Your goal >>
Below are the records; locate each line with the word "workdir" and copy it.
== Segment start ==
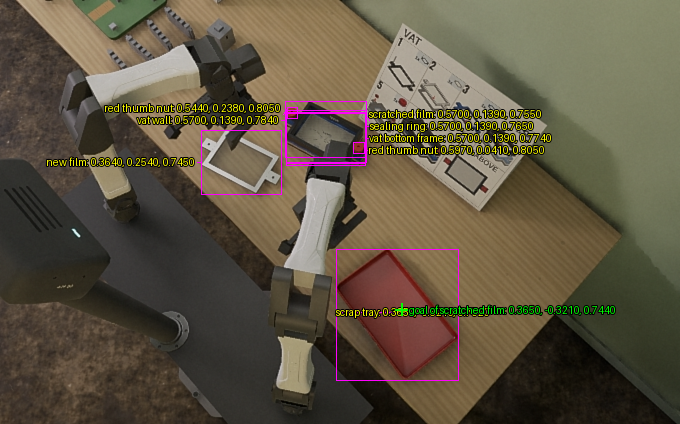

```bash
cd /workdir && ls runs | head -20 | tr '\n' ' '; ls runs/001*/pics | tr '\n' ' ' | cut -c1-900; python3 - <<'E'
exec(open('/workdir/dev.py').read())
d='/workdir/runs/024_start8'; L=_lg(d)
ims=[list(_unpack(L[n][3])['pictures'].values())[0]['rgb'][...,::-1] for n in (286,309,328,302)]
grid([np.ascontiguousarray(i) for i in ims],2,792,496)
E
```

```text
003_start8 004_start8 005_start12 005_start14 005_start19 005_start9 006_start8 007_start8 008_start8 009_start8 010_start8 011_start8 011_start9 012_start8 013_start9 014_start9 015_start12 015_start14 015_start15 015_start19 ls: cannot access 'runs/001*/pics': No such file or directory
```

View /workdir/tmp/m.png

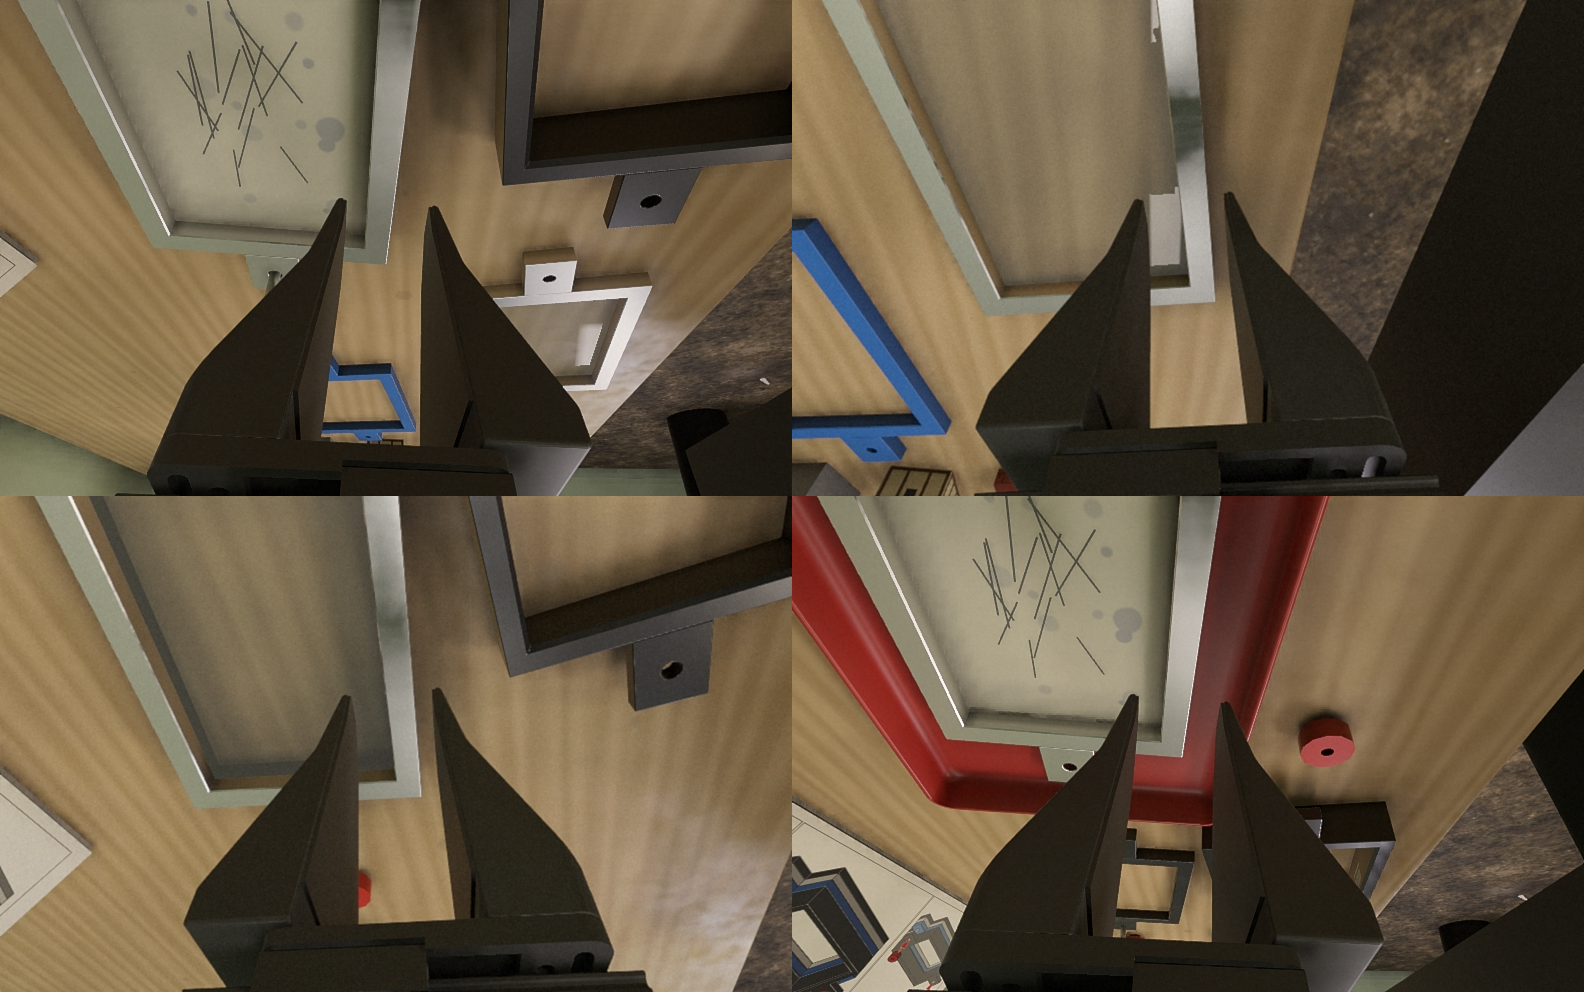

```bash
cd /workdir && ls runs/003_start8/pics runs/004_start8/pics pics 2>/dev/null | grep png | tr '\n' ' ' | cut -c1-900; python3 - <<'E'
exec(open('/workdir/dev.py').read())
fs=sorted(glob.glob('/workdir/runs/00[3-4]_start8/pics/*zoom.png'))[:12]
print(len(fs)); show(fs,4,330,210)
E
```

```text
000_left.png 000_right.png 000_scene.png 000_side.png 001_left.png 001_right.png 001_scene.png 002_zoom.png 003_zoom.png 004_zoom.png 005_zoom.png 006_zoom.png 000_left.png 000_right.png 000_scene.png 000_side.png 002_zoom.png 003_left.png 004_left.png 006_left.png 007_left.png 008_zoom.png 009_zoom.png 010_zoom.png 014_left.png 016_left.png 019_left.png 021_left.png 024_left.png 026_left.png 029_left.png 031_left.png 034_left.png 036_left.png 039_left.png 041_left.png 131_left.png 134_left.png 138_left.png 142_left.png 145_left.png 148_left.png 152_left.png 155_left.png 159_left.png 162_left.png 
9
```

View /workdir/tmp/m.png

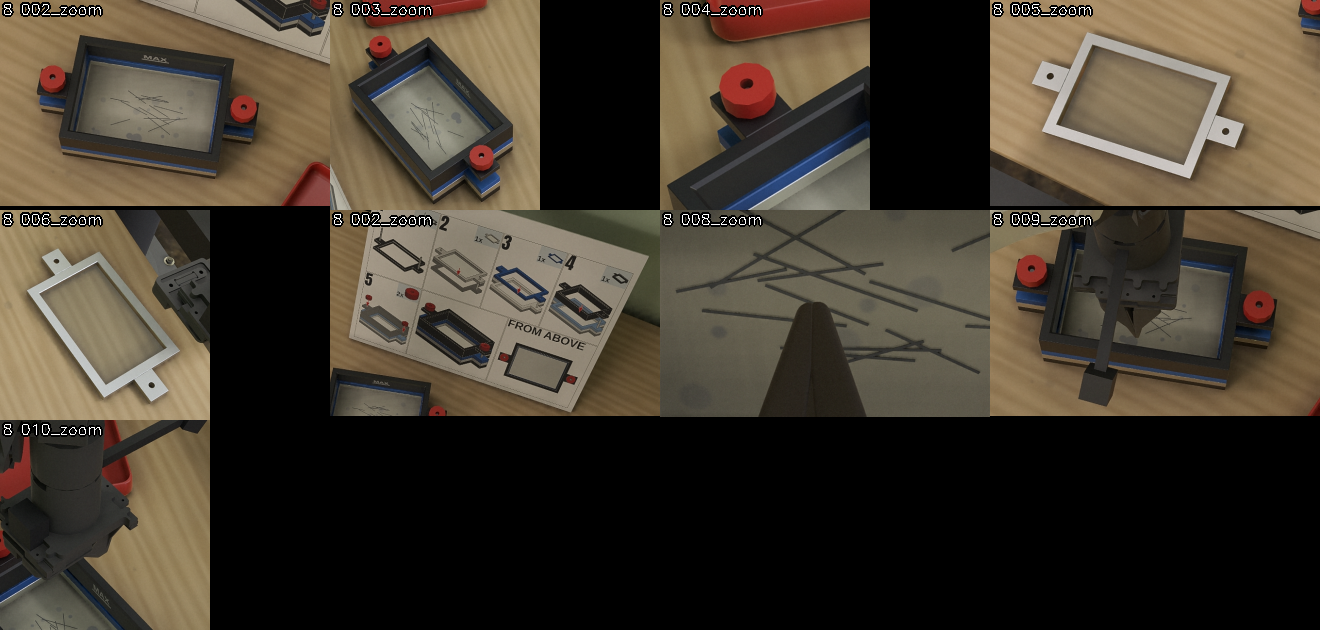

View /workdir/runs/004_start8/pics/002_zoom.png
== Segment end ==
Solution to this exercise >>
cd /workdir && ls runs | head -20 | tr '\n' ' '; ls runs/001*/pics | tr '\n' ' ' | cut -c1-900; python3 - <<'E'
exec(open('/workdir/dev.py').read())
d='/workdir/runs/024_start8'; L=_lg(d)
View /workdir/tmp/m.png
cd /workdir && ls runs/003_start8/pics runs/004_start8/pics pics 2>/dev/null | grep png | tr '\n' ' ' | cut -c1-900; python3 - <<'E'
exec(open('/workdir/dev.py').read())
fs=sorted(glob.glob('/workdir/runs/00[3-4]_start8/pics/*zoom.png'))[:12]
View /workdir/tmp/m.png
View /workdir/runs/004_start8/pics/002_zoom.png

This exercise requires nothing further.